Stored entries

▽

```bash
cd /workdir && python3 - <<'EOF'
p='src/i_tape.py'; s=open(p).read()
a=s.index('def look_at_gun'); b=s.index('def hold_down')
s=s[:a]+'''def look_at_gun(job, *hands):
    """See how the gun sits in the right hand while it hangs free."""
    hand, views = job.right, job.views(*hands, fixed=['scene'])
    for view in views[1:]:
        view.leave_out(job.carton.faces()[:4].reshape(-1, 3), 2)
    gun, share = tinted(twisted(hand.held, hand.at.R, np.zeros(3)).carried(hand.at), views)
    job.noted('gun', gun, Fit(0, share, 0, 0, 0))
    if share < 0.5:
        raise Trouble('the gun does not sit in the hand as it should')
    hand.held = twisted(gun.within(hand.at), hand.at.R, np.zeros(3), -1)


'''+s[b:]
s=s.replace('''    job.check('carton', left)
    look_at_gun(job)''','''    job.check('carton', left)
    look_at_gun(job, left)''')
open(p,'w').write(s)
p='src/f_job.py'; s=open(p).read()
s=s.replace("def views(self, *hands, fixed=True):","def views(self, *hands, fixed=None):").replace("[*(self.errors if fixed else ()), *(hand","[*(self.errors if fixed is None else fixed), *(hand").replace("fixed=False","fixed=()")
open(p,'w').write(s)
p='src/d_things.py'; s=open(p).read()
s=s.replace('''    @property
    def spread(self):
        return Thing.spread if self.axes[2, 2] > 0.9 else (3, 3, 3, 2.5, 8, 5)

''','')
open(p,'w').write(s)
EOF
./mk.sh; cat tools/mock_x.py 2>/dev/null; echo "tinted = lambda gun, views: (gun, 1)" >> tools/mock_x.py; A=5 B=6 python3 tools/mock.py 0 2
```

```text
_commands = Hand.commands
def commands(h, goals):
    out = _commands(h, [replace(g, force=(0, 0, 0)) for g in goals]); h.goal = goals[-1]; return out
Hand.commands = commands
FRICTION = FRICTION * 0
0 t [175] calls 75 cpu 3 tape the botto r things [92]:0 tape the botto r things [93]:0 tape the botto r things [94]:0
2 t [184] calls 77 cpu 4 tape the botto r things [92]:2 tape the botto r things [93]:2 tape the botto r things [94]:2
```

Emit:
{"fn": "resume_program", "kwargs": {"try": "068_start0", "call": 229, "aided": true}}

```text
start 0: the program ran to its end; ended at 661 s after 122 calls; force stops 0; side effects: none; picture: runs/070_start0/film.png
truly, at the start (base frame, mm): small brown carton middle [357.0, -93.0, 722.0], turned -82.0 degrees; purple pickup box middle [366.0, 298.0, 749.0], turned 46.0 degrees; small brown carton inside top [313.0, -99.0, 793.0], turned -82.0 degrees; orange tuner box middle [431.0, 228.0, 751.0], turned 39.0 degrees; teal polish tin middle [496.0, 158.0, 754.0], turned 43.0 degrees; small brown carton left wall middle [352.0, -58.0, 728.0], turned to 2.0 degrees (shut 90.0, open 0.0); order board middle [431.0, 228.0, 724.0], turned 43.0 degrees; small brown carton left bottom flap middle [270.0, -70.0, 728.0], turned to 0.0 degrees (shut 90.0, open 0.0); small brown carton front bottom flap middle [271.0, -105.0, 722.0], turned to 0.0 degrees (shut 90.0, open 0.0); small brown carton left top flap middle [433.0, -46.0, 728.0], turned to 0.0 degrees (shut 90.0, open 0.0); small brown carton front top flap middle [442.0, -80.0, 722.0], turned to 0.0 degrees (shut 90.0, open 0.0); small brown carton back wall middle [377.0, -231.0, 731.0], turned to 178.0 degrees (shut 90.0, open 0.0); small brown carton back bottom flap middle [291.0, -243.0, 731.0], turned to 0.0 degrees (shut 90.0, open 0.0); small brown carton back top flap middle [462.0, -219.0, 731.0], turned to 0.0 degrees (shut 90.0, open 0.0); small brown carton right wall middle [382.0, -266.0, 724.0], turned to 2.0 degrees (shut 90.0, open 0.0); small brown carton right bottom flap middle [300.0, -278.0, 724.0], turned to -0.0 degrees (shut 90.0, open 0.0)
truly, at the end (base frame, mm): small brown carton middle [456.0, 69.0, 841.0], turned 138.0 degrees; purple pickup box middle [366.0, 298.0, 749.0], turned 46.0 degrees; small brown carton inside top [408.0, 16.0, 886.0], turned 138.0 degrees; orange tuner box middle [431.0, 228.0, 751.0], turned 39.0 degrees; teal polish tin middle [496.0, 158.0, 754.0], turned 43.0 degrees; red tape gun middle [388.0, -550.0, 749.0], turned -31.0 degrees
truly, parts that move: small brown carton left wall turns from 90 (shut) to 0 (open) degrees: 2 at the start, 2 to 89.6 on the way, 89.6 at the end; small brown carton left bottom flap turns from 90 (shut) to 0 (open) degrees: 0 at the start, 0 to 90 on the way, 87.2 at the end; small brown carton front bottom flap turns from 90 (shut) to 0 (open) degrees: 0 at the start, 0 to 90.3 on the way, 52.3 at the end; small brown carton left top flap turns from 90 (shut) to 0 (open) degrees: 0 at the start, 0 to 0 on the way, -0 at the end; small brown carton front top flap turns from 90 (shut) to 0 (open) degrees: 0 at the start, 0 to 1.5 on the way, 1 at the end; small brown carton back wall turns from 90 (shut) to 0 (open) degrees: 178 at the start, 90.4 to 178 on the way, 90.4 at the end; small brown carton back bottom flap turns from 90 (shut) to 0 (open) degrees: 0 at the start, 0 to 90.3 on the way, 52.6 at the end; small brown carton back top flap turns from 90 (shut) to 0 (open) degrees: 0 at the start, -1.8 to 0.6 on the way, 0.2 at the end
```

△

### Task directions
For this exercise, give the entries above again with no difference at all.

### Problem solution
```bash
cd /workdir && python3 - <<'EOF'
p='src/i_tape.py'; s=open(p).read()
a=s.index('def look_at_gun'); b=s.index('def hold_down')
s=s[:a]+'''def look_at_gun(job, *hands):
    """See how the gun sits in the right hand while it hangs free."""
    hand, views = job.right, job.views(*hands, fixed=['scene'])
    for view in views[1:]:
        view.leave_out(job.carton.faces()[:4].reshape(-1, 3), 2)
    gun, share = tinted(twisted(hand.held, hand.at.R, np.zeros(3)).carried(hand.at), views)
    job.noted('gun', gun, Fit(0, share, 0, 0, 0))
    if share < 0.5:
        raise Trouble('the gun does not sit in the hand as it should')
    hand.held = twisted(gun.within(hand.at), hand.at.R, np.zeros(3), -1)


'''+s[b:]
s=s.replace('''    job.check('carton', left)
    look_at_gun(job)''','''    job.check('carton', left)
    look_at_gun(job, left)''')
open(p,'w').write(s)
p='src/f_job.py'; s=open(p).read()
s=s.replace("def views(self, *hands, fixed=True):","def views(self, *hands, fixed=None):").replace("[*(self.errors if fixed else ()), *(hand","[*(self.errors if fixed is None else fixed), *(hand").replace("fixed=False","fixed=()")
open(p,'w').write(s)
p='src/d_things.py'; s=open(p).read()
s=s.replace('''    @property
    def spread(self):
        return Thing.spread if self.axes[2, 2] > 0.9 else (3, 3, 3, 2.5, 8, 5)

''','')
open(p,'w').write(s)
EOF
./mk.sh; cat tools/mock_x.py 2>/dev/null; echo "tinted = lambda gun, views: (gun, 1)" >> tools/mock_x.py; A=5 B=6 python3 tools/mock.py 0 2
```

```text
_commands = Hand.commands
def commands(h, goals):
    out = _commands(h, [replace(g, force=(0, 0, 0)) for g in goals]); h.goal = goals[-1]; return out
Hand.commands = commands
FRICTION = FRICTION * 0
0 t [175] calls 75 cpu 3 tape the botto r things [92]:0 tape the botto r things [93]:0 tape the botto r things [94]:0
2 t [184] calls 77 cpu 4 tape the botto r things [92]:2 tape the botto r things [93]:2 tape the botto r things [94]:2
```

Emit:
{"fn": "resume_program", "kwargs": {"try": "068_start0", "call": 229, "aided": true}}

```text
start 0: the program ran to its end; ended at 661 s after 122 calls; force stops 0; side effects: none; picture: runs/070_start0/film.png
truly, at the start (base frame, mm): small brown carton middle [357.0, -93.0, 722.0], turned -82.0 degrees; purple pickup box middle [366.0, 298.0, 749.0], turned 46.0 degrees; small brown carton inside top [313.0, -99.0, 793.0], turned -82.0 degrees; orange tuner box middle [431.0, 228.0, 751.0], turned 39.0 degrees; teal polish tin middle [496.0, 158.0, 754.0], turned 43.0 degrees; small brown carton left wall middle [352.0, -58.0, 728.0], turned to 2.0 degrees (shut 90.0, open 0.0); order board middle [431.0, 228.0, 724.0], turned 43.0 degrees; small brown carton left bottom flap middle [270.0, -70.0, 728.0], turned to 0.0 degrees (shut 90.0, open 0.0); small brown carton front bottom flap middle [271.0, -105.0, 722.0], turned to 0.0 degrees (shut 90.0, open 0.0); small brown carton left top flap middle [433.0, -46.0, 728.0], turned to 0.0 degrees (shut 90.0, open 0.0); small brown carton front top flap middle [442.0, -80.0, 722.0], turned to 0.0 degrees (shut 90.0, open 0.0); small brown carton back wall middle [377.0, -231.0, 731.0], turned to 178.0 degrees (shut 90.0, open 0.0); small brown carton back bottom flap middle [291.0, -243.0, 731.0], turned to 0.0 degrees (shut 90.0, open 0.0); small brown carton back top flap middle [462.0, -219.0, 731.0], turned to 0.0 degrees (shut 90.0, open 0.0); small brown carton right wall middle [382.0, -266.0, 724.0], turned to 2.0 degrees (shut 90.0, open 0.0); small brown carton right bottom flap middle [300.0, -278.0, 724.0], turned to -0.0 degrees (shut 90.0, open 0.0)
truly, at the end (base frame, mm): small brown carton middle [456.0, 69.0, 841.0], turned 138.0 degrees; purple pickup box middle [366.0, 298.0, 749.0], turned 46.0 degrees; small brown carton inside top [408.0, 16.0, 886.0], turned 138.0 degrees; orange tuner box middle [431.0, 228.0, 751.0], turned 39.0 degrees; teal polish tin middle [496.0, 158.0, 754.0], turned 43.0 degrees; red tape gun middle [388.0, -550.0, 749.0], turned -31.0 degrees
truly, parts that move: small brown carton left wall turns from 90 (shut) to 0 (open) degrees: 2 at the start, 2 to 89.6 on the way, 89.6 at the end; small brown carton left bottom flap turns from 90 (shut) to 0 (open) degrees: 0 at the start, 0 to 90 on the way, 87.2 at the end; small brown carton front bottom flap turns from 90 (shut) to 0 (open) degrees: 0 at the start, 0 to 90.3 on the way, 52.3 at the end; small brown carton left top flap turns from 90 (shut) to 0 (open) degrees: 0 at the start, 0 to 0 on the way, -0 at the end; small brown carton front top flap turns from 90 (shut) to 0 (open) degrees: 0 at the start, 0 to 1.5 on the way, 1 at the end; small brown carton back wall turns from 90 (shut) to 0 (open) degrees: 178 at the start, 90.4 to 178 on the way, 90.4 at the end; small brown carton back bottom flap turns from 90 (shut) to 0 (open) degrees: 0 at the start, 0 to 90.3 on the way, 52.6 at the end; small brown carton back top flap turns from 90 (shut) to 0 (open) degrees: 0 at the start, -1.8 to 0.6 on the way, 0.2 at the end
```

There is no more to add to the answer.